The cultural divide may have been manageable in the past because the new way of thinking was still in the minority. But the times have changed. David Dill beat Bill Hansen in the 2002 primary, despite Wellstone’s support for Hansen. But Hansen would easily have won that race today because the electorate is no longer the same. Indeed, in the primary against Rob Ecklund in 2015, Hansen won handily within the boundaries of the old District 6A. Recent polls show an overwhelming majority of DFLers are increasingly skeptical of copper-nickel mining. And so are many Republicans, according to Stewart Mills III, who recently published a column on the topic.

The DFL could have negotiated this demographic shift with the right kind of leadership.
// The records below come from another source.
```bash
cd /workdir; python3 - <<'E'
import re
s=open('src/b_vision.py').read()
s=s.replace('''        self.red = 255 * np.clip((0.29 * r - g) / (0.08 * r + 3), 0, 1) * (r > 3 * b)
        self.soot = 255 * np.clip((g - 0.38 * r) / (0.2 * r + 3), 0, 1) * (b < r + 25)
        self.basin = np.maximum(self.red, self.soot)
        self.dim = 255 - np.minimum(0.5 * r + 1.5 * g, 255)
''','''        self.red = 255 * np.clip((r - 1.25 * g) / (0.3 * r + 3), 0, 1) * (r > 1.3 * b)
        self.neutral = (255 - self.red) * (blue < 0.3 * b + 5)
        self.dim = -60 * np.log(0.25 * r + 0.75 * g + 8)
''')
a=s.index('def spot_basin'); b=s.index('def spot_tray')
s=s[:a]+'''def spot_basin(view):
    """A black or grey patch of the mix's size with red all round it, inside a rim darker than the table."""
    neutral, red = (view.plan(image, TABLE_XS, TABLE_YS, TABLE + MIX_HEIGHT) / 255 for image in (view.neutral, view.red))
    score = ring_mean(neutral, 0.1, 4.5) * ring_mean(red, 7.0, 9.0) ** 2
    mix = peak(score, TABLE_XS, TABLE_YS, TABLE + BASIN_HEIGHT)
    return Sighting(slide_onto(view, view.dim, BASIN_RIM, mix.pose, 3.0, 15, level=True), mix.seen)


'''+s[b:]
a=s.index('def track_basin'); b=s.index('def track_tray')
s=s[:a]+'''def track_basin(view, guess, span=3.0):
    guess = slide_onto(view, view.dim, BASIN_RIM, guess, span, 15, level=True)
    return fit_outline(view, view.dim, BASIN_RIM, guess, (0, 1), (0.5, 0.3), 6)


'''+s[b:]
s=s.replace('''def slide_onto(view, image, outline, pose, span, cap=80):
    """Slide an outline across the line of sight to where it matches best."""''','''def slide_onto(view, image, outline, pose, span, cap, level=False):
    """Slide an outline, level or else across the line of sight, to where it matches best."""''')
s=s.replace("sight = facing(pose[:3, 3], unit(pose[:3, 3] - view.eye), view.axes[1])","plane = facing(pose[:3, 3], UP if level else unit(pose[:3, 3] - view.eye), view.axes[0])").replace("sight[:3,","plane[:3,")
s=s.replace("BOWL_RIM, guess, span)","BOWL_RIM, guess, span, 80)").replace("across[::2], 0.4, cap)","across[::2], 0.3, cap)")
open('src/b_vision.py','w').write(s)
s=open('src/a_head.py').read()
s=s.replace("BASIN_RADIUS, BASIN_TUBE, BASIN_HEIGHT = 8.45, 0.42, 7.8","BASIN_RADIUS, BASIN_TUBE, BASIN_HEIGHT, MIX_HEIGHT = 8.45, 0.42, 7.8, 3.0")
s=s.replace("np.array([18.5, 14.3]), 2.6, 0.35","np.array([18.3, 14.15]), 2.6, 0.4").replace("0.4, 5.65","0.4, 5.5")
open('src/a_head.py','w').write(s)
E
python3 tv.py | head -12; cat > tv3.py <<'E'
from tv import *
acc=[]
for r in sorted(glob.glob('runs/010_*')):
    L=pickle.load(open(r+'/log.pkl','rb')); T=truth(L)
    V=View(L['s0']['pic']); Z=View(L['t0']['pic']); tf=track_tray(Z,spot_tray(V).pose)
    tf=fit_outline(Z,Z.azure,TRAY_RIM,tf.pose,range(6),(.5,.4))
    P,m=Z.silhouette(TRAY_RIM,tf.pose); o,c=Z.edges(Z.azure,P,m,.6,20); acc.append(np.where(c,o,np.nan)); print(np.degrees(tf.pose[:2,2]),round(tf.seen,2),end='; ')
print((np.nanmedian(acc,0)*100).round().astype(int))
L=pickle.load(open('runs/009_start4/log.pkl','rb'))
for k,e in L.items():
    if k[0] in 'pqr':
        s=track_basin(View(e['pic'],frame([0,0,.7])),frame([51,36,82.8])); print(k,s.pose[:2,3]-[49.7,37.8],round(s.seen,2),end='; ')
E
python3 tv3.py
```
Instead, the party appears to be breaking up over what is a relatively minor economic issue from a regional perspective because area politicians have opted to portray concern for the environment and the promotion of an alternative vision of economic development as an existential threat to the region and its way of life.

What is even more astonishing, is that this breakup is taking place over an issue on which residents of the area actually have very little say. All the political support in the world won’t bring copper-nickel mining to northeastern Minnesota. Investors, mostly foreign, will be the ones who decide that question, and it will be based purely on economic considerations that look increasingly sketchy these days. Copper-nickel mining could simply be another in a long line of Iron Range development proposals that raised hopes before going bust.

The DFL, in other words, could very well be destroying itself over absolutely nothing.

A visonary leader, like Paul Wellstone, would have avoided such a debacle, by keeping DFLers focused on the big issues, such as the fundamental lack of economic fairness baked into the American economy writ large— an issue that affects everyone in northeastern Minnesota.

If our current political leaders won’t focus on repairing the damage, the DFL governing coalition likely won’t survive— and that will have wide-ranging repercussions for the region. The Iron Range has enjoyed outsized political influence for years in Minnesota because it was closely-aligned with the DFL and because its residents turned out to vote in high numbers in DFL primaries, and often made the difference for the party in statewide general elections.

The day the Iron Range starts voting like the Red River Valley or the Brainerd Lakes region is the day that its vaunted political clout goes up in smoke. That’s the day when Iron Range politicians lose influence in the Legislature and the economic woes on the Iron Range lose their potency as a political issue in St. Paul. To risk all that over a likely meaningless fight over copper-nickel mining is madness. It’s time that DFL leaders work to fix the damage. It’s time they stop living in the past.